Can someone point me in the right direction? What group of problems does this belong and are there existing algorithms for solving this?
Examples (outputs may be incorrect!):
in[0]=(A,B)
in[1]=(B,C)
in[2]=(C,A)
out[0]=(0,1,2)
in[0]=(A,B)
in[1]=(B,A)
in[2]=(C,D)
in[3]=(D,C)
out[0]=(0,1)
out[1]=(2,3)
in[0]=(A,B)
in[1]=(B,A)
in[2]=(C,D)
in[3]=(E,F)
out[0]=(0,1)
out[1]=(2)
out[2]=(3)
in[0]=(A,B)
in[1]=(B,A)
in[2]=(C,D)
in[3]=(D,E)
out[0]=(0,1)
out[1]=(2,3)
in[0]=(A,B)
in[1]=(B,C)
in[2]=(C,D)
out[0]=(0,1,2)
Dominoes which cannot be flipped horizontally == directed graphs.
Putting dominoes one after the other is called a "path", if it is a closed path, it's a circuit.
A circuit that includes all the vertices of a graph is a Hamiltonian circuit.
Your problem in graph theory terms is: how to split (decompose) your graph into a minimum number of subgraphs that have Hamiltonian circuits. (a.k.a. Hamiltonian graphs)
The problem as it is now is not as clearly stated as it could be - how exactly are solutions rated? What is the most important criterion? Is it the length of the longest chain? Is there a penalty for creating chains of length one?
It is often helpful in such problems to visualize the structure as a graph - say, assign a vertex (V[i]) to each tile. Then for each i, j create an edge between vertices V[i], V[j] if you can place V[i] to the left of V[j] in a chain (so if V[i] corresponds to (X, A) then V[j] corresponds to (A, Y) for some X, Y, A).
In such a graph chains are paths, cycles are closed ("circular") chains and the problem has been reduced to finding some cycle and/or path covering for a graph. This type of problems can in turn often be reduced to matching or *-flow problems (max-flow, max-cost-max-flow, min-cost-max-flow or what have you).
But before you can reduce further you have to establish the precise rules according to which one solution is determined to be "better" than another.
It is easy to check whether there exists a circular chain consisting of all dominoes.
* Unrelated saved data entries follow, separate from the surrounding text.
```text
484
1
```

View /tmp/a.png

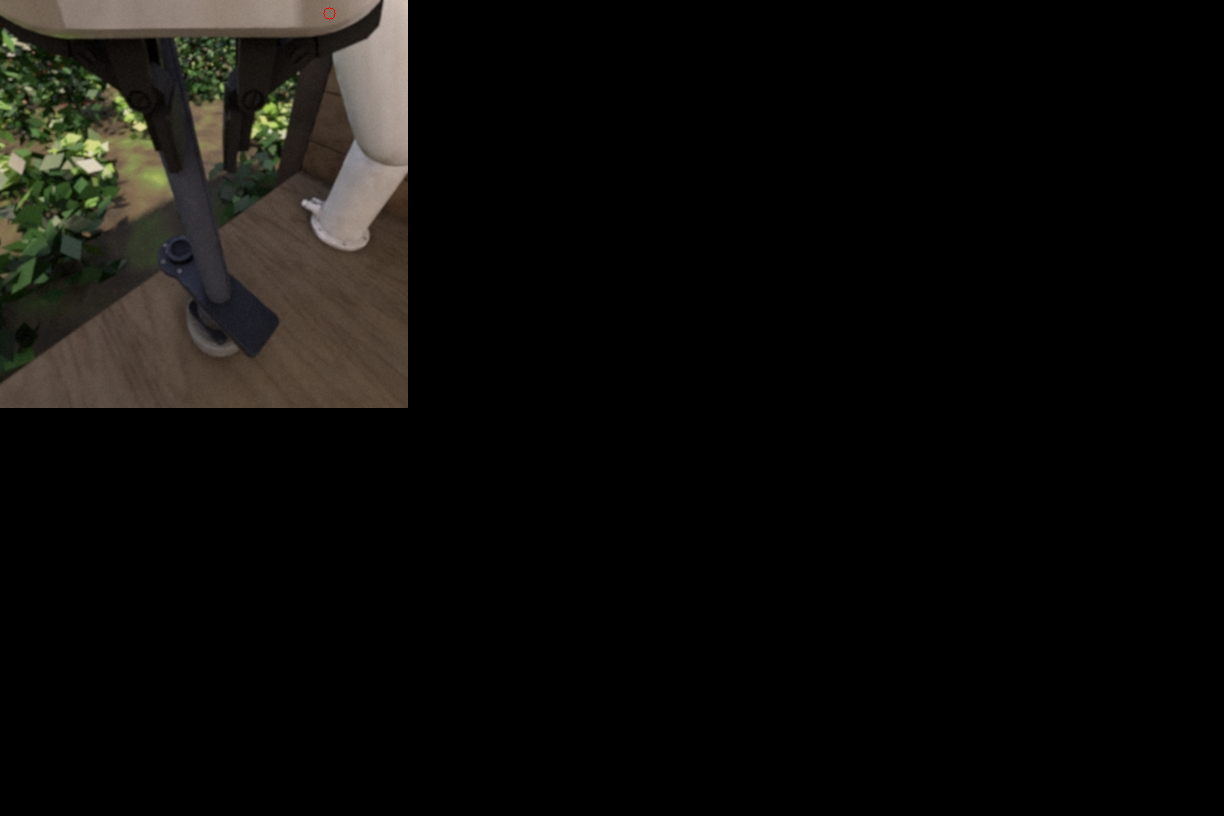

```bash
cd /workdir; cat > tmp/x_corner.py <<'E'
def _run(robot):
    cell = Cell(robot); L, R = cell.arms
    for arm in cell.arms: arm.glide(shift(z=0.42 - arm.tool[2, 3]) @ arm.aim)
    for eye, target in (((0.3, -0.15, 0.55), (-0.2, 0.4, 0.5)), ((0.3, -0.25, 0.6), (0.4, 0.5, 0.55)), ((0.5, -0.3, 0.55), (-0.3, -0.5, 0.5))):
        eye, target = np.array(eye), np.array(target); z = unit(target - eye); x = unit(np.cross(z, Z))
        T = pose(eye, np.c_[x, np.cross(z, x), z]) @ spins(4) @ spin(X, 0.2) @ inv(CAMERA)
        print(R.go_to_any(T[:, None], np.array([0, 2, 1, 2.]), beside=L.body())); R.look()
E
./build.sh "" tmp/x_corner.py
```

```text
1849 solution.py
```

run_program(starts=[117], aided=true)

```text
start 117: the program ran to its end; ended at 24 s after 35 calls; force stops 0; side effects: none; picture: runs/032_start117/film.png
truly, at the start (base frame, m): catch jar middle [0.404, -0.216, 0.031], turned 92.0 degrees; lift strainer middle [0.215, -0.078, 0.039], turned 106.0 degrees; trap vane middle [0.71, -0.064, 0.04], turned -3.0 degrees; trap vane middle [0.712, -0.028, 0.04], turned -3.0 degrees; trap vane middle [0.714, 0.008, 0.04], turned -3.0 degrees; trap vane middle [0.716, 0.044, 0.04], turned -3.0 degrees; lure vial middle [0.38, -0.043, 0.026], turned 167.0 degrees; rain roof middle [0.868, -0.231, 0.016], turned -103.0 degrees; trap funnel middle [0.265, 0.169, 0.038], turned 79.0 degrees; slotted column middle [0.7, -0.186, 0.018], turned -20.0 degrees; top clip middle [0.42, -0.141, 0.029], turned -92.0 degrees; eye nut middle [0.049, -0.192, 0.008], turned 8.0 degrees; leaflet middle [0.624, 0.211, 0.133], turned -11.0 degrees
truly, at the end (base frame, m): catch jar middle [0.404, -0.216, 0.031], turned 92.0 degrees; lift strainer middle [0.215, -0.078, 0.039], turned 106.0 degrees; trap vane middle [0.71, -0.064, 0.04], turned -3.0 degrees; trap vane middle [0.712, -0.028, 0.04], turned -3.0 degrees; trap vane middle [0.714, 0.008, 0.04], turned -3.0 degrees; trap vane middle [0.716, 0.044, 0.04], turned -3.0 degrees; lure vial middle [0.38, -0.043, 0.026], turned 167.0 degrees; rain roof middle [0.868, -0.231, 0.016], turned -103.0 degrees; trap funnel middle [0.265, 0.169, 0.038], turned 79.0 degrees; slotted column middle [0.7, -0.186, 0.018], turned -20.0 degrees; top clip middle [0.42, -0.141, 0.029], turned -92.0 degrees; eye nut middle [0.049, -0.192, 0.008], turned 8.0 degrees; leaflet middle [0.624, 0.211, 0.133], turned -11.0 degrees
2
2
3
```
First you need to make the following directed graph G:
Nodes of G are symbols on the dominoes (A,B,C..) in your example,
For each domino (A,B) you put a directed edge from A to B.
There exists a circular chain consisting of all dominoes iff there exists a Eulerian cycle in G. To check whether there exists Eulerian cycle in G it is sufficient to check weather each node has even degree.
I'm not sure if this is really the case, but judging by your examples, your problem looks similar to the problem of decomposing a permutation into a product of disjoint cycles. Each tile (X,Y) can be seen as P(X) = Y for a permutation P. If this agrees with your assumptions, the good (or bad) news is that such decomposition is unique (up to the cycle order) and is very easy to find. Basically, you start with any tile, find a matching tile on the other hand and follow this until no matching can be found. Then you move to the next untouched point. If that's not what you are looking for, the more general graph-based solution by t.dubrownik looks like the way to go.